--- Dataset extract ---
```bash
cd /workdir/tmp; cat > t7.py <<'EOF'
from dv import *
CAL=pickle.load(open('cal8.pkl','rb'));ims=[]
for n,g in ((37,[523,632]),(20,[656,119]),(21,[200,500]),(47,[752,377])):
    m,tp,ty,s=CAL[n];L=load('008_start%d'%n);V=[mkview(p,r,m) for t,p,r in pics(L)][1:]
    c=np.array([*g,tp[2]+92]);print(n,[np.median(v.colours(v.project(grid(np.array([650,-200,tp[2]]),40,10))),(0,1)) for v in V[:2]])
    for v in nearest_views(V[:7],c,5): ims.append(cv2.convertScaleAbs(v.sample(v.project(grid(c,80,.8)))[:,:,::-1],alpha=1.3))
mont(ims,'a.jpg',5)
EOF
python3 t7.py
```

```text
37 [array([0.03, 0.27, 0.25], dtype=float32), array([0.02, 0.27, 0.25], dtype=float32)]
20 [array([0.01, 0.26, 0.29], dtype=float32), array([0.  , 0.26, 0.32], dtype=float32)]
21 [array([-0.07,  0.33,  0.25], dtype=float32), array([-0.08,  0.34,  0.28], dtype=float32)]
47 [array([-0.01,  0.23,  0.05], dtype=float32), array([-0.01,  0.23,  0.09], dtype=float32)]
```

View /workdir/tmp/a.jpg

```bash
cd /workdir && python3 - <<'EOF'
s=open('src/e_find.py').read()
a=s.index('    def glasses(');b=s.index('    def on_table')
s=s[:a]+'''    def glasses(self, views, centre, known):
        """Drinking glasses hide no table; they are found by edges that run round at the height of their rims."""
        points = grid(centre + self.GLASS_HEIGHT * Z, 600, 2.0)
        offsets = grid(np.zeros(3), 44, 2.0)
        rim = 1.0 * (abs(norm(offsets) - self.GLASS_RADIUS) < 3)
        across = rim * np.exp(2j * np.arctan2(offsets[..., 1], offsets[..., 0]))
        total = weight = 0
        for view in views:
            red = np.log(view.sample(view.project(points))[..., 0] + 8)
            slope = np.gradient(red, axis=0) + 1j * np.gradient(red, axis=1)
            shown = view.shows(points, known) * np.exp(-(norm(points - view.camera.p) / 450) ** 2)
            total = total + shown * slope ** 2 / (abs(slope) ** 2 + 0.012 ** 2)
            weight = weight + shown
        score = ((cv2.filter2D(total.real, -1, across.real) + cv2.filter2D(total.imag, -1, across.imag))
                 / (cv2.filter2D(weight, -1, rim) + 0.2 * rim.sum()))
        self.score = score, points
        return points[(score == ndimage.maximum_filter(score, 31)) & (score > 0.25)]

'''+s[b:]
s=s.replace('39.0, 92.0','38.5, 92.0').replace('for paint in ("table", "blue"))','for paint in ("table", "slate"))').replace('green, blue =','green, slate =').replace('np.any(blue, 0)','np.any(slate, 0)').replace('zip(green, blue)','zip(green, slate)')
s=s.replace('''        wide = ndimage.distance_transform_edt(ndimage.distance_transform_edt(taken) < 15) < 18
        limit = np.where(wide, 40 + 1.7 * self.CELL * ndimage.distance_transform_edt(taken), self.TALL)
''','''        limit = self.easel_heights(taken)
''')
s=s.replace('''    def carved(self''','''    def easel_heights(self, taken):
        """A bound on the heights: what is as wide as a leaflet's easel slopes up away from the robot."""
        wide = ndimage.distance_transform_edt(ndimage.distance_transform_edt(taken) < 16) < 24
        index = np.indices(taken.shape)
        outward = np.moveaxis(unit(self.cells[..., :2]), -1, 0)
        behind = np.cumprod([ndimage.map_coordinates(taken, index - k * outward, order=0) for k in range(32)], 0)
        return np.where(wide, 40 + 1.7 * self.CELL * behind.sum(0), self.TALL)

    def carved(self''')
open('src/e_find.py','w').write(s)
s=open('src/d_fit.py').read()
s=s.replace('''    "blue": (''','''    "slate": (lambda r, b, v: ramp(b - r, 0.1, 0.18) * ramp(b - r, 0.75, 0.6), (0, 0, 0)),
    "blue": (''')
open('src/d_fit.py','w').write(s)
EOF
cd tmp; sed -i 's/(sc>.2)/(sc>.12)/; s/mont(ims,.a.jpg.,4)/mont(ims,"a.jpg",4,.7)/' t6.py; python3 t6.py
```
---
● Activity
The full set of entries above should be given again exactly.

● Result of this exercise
```bash
cd /workdir/tmp; cat > t7.py <<'EOF'
from dv import *
CAL=pickle.load(open('cal8.pkl','rb'));ims=[]
for n,g in ((37,[523,632]),(20,[656,119]),(21,[200,500]),(47,[752,377])):
    m,tp,ty,s=CAL[n];L=load('008_start%d'%n);V=[mkview(p,r,m) for t,p,r in pics(L)][1:]
    c=np.array([*g,tp[2]+92]);print(n,[np.median(v.colours(v.project(grid(np.array([650,-200,tp[2]]),40,10))),(0,1)) for v in V[:2]])
    for v in nearest_views(V[:7],c,5): ims.append(cv2.convertScaleAbs(v.sample(v.project(grid(c,80,.8)))[:,:,::-1],alpha=1.3))
mont(ims,'a.jpg',5)
EOF
python3 t7.py
```

```text
37 [array([0.03, 0.27, 0.25], dtype=float32), array([0.02, 0.27, 0.25], dtype=float32)]
20 [array([0.01, 0.26, 0.29], dtype=float32), array([0.  , 0.26, 0.32], dtype=float32)]
21 [array([-0.07,  0.33,  0.25], dtype=float32), array([-0.08,  0.34,  0.28], dtype=float32)]
47 [array([-0.01,  0.23,  0.05], dtype=float32), array([-0.01,  0.23,  0.09], dtype=float32)]
```

View /workdir/tmp/a.jpg

```bash
cd /workdir && python3 - <<'EOF'
s=open('src/e_find.py').read()
a=s.index('    def glasses(');b=s.index('    def on_table')
s=s[:a]+'''    def glasses(self, views, centre, known):
        """Drinking glasses hide no table; they are found by edges that run round at the height of their rims."""
        points = grid(centre + self.GLASS_HEIGHT * Z, 600, 2.0)
        offsets = grid(np.zeros(3), 44, 2.0)
        rim = 1.0 * (abs(norm(offsets) - self.GLASS_RADIUS) < 3)
        across = rim * np.exp(2j * np.arctan2(offsets[..., 1], offsets[..., 0]))
        total = weight = 0
        for view in views:
            red = np.log(view.sample(view.project(points))[..., 0] + 8)
            slope = np.gradient(red, axis=0) + 1j * np.gradient(red, axis=1)
            shown = view.shows(points, known) * np.exp(-(norm(points - view.camera.p) / 450) ** 2)
            total = total + shown * slope ** 2 / (abs(slope) ** 2 + 0.012 ** 2)
            weight = weight + shown
        score = ((cv2.filter2D(total.real, -1, across.real) + cv2.filter2D(total.imag, -1, across.imag))
                 / (cv2.filter2D(weight, -1, rim) + 0.2 * rim.sum()))
        self.score = score, points
        return points[(score == ndimage.maximum_filter(score, 31)) & (score > 0.25)]

'''+s[b:]
s=s.replace('39.0, 92.0','38.5, 92.0').replace('for paint in ("table", "blue"))','for paint in ("table", "slate"))').replace('green, blue =','green, slate =').replace('np.any(blue, 0)','np.any(slate, 0)').replace('zip(green, blue)','zip(green, slate)')
s=s.replace('''        wide = ndimage.distance_transform_edt(ndimage.distance_transform_edt(taken) < 15) < 18
        limit = np.where(wide, 40 + 1.7 * self.CELL * ndimage.distance_transform_edt(taken), self.TALL)
''','''        limit = self.easel_heights(taken)
''')
s=s.replace('''    def carved(self''','''    def easel_heights(self, taken):
        """A bound on the heights: what is as wide as a leaflet's easel slopes up away from the robot."""
        wide = ndimage.distance_transform_edt(ndimage.distance_transform_edt(taken) < 16) < 24
        index = np.indices(taken.shape)
        outward = np.moveaxis(unit(self.cells[..., :2]), -1, 0)
        behind = np.cumprod([ndimage.map_coordinates(taken, index - k * outward, order=0) for k in range(32)], 0)
        return np.where(wide, 40 + 1.7 * self.CELL * behind.sum(0), self.TALL)

    def carved(self''')
open('src/e_find.py','w').write(s)
s=open('src/d_fit.py').read()
s=s.replace('''    "blue": (''','''    "slate": (lambda r, b, v: ramp(b - r, 0.1, 0.18) * ramp(b - r, 0.75, 0.6), (0, 0, 0)),
    "blue": (''')
open('src/d_fit.py','w').write(s)
EOF
cd tmp; sed -i 's/(sc>.2)/(sc>.12)/; s/mont(ims,.a.jpg.,4)/mont(ims,"a.jpg",4,.7)/' t6.py; python3 t6.py
```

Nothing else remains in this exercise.